Investment bankers and financial institutions have become very creative in the structured products they design.
Essentially, these products are designed to meet investor demand. Special features are often added that may relate to risk and return, such as principal protection, while some are arranged to distribute tax efficient income.
Nearly all of them have a targeted investment objective.
Structured products are generally a pre-packaged investment strategy that may include a combination of investments and derivatives. The structure is generally linked to the performance of an underlying security or basket of securities. The structure is generally linked to the performance of an underlying security or basket of securities.
Every structure is different and some may hold domestic investments while others are linked to foreign investments. Some structures may be linked to direct holdings, other funds and indices. Often, the linked investments may be combined with derivatives making structures more complicated to understand. Typical types of derivatives include options, forwards, and swaps.
Rather than explain the mechanics of derivatives we will explain the main reason why they exist. Derivatives exist to enable the transfer of risk from those who do not want to bear the risk to those who do. In other words, some investors may use derivatives to reduce risk (for a fee), while others may use them to increase risk and the potential for return.

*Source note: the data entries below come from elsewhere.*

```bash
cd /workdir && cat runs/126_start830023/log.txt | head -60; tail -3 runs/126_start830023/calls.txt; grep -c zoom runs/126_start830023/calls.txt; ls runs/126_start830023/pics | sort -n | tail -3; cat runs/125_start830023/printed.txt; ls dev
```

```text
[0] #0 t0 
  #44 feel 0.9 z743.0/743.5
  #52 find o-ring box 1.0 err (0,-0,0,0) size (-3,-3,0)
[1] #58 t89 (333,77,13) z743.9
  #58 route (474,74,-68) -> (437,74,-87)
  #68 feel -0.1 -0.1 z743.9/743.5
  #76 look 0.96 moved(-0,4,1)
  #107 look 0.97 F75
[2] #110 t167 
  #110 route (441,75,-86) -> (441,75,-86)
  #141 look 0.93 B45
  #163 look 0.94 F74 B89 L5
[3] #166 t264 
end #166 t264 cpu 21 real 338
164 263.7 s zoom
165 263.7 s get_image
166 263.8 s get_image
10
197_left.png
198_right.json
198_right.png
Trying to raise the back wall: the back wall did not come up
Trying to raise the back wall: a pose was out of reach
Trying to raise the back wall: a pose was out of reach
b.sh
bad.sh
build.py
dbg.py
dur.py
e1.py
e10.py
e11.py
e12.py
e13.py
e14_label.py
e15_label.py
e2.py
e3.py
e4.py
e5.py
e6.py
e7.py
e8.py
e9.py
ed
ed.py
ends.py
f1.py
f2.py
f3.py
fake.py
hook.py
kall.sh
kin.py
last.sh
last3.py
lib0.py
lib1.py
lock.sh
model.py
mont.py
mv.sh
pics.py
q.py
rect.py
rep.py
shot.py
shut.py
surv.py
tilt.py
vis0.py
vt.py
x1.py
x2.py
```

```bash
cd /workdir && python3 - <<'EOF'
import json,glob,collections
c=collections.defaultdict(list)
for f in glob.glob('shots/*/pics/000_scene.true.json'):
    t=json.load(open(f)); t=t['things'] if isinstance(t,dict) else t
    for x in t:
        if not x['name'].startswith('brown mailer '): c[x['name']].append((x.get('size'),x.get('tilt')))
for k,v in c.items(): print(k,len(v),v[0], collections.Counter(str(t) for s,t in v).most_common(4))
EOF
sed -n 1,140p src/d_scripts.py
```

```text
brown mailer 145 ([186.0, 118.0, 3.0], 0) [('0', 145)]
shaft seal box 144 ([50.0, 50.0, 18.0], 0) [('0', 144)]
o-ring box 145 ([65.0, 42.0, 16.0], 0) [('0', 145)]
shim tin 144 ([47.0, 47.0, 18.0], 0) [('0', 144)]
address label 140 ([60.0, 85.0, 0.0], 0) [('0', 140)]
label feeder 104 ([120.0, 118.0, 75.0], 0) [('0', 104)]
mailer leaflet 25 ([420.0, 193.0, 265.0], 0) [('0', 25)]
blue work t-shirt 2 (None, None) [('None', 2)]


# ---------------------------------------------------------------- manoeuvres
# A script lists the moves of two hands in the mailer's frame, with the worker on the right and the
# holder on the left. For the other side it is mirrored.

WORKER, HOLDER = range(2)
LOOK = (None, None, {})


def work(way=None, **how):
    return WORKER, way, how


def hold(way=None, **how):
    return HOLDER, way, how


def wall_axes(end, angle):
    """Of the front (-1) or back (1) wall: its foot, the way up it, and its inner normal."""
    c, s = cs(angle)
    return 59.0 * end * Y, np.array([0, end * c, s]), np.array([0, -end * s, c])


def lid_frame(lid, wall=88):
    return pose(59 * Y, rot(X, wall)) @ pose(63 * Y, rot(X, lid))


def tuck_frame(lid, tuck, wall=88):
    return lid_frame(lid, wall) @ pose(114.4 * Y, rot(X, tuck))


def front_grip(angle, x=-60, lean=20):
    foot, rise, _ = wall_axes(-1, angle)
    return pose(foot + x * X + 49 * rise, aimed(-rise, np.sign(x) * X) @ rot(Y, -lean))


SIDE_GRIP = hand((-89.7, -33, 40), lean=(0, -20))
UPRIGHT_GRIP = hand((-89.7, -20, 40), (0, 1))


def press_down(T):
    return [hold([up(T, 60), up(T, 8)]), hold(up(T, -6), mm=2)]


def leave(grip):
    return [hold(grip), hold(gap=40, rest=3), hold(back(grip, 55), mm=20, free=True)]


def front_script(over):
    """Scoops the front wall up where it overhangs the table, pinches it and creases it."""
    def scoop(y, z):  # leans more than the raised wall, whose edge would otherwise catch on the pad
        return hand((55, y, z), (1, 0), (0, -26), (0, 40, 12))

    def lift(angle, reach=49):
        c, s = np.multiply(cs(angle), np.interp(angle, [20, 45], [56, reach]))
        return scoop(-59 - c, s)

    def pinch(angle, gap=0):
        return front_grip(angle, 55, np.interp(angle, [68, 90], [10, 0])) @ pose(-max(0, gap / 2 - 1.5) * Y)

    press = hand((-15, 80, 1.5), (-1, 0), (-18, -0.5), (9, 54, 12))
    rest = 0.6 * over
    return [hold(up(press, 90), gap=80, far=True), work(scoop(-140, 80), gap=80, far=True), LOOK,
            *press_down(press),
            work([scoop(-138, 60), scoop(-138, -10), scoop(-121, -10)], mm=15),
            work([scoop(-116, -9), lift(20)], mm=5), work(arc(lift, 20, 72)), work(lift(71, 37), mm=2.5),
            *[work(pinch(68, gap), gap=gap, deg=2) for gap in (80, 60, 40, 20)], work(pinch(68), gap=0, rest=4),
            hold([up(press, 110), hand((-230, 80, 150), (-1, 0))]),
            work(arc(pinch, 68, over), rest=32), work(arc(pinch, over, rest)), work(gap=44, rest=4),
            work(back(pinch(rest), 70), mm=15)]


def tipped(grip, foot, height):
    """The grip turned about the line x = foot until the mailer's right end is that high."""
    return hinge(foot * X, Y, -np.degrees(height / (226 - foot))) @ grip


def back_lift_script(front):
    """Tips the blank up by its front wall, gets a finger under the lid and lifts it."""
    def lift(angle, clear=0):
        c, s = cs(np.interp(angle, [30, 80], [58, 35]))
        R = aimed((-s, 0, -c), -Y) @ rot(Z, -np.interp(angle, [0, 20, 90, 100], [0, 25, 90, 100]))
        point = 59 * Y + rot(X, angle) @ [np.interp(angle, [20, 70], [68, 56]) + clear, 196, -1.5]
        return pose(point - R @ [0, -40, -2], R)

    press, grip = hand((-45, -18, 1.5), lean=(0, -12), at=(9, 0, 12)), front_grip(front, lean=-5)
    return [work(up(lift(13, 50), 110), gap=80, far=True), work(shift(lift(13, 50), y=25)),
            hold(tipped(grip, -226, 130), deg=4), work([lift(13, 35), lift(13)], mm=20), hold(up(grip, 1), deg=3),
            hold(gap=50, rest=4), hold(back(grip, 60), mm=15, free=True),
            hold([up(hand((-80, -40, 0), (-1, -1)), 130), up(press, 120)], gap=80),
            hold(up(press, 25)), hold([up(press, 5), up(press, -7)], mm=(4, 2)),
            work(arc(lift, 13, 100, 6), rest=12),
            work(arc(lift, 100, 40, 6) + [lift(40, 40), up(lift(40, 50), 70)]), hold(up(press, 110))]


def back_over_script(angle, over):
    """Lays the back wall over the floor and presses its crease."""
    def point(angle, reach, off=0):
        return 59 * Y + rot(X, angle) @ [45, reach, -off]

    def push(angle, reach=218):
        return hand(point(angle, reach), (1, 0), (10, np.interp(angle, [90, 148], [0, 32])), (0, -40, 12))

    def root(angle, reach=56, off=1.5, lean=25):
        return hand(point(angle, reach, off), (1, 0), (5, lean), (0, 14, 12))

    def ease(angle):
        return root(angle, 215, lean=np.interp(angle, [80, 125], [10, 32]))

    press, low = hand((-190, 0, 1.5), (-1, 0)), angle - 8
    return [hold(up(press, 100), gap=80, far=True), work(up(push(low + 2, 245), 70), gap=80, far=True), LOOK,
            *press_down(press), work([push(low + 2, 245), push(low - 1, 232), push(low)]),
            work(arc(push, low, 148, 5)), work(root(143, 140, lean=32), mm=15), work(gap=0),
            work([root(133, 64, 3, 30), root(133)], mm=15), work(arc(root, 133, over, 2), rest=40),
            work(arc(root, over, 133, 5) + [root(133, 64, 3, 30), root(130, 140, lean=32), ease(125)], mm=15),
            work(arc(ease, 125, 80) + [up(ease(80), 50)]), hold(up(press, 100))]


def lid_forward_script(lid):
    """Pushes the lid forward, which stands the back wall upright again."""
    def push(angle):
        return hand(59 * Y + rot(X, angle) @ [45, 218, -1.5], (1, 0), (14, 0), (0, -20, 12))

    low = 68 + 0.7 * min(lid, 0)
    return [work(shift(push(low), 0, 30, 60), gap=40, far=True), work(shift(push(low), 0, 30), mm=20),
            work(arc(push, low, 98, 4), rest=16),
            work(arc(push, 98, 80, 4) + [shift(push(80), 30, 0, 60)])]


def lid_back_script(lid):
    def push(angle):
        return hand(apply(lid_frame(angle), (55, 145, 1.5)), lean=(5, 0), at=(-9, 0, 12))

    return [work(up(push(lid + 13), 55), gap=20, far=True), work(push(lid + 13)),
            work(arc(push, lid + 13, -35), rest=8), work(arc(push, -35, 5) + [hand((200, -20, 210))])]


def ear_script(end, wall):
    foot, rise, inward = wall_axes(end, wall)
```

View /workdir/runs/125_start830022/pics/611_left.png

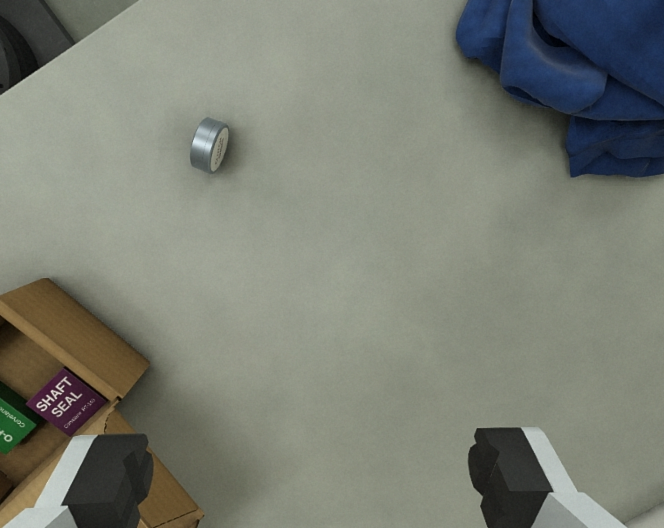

So, how are they used? Structured products are generally an alternative to a direct investment. When people get excited about an asset class or a specific type of investment then financial companies are likely to respond by creating a structured product to meet the investment demand. Structured products may be added to a portfolio for a number of reasons, to provide diversification, exposure to different asset classes and geographies. Investors may find them appealing because they provide lower correlation to other investments within a portfolio. Simply put, they react and perform differently to various market conditions. The products that offer some form of protection may provide a method of managing downside risk. As noted above, many structured products provide tax-efficient income.
During the technology boom of the late 1990’s many people were following financial news and seeing incredible gains in this sector. Sophisticated and unsophisticated investors wanted to buy technology. Financial firms responded by setting up technology mutual funds and other structures linked to technology.
Many investors want to preserve their capital, but even more so after the tech bubble and 9/11. Around this same time, fixed income investments, such as bonds, were barely staying ahead of inflation and taxes. Financial firms responded quickly by offering financial products with equity exposure and principal protection.
Prior to the federal government’s “tax fairness plan” announcement on October 31st, many investors were excited about income trusts. Several structured products were created to hold a basket of income trusts and provided investors an easy way to obtain diversification within this type of equity investment.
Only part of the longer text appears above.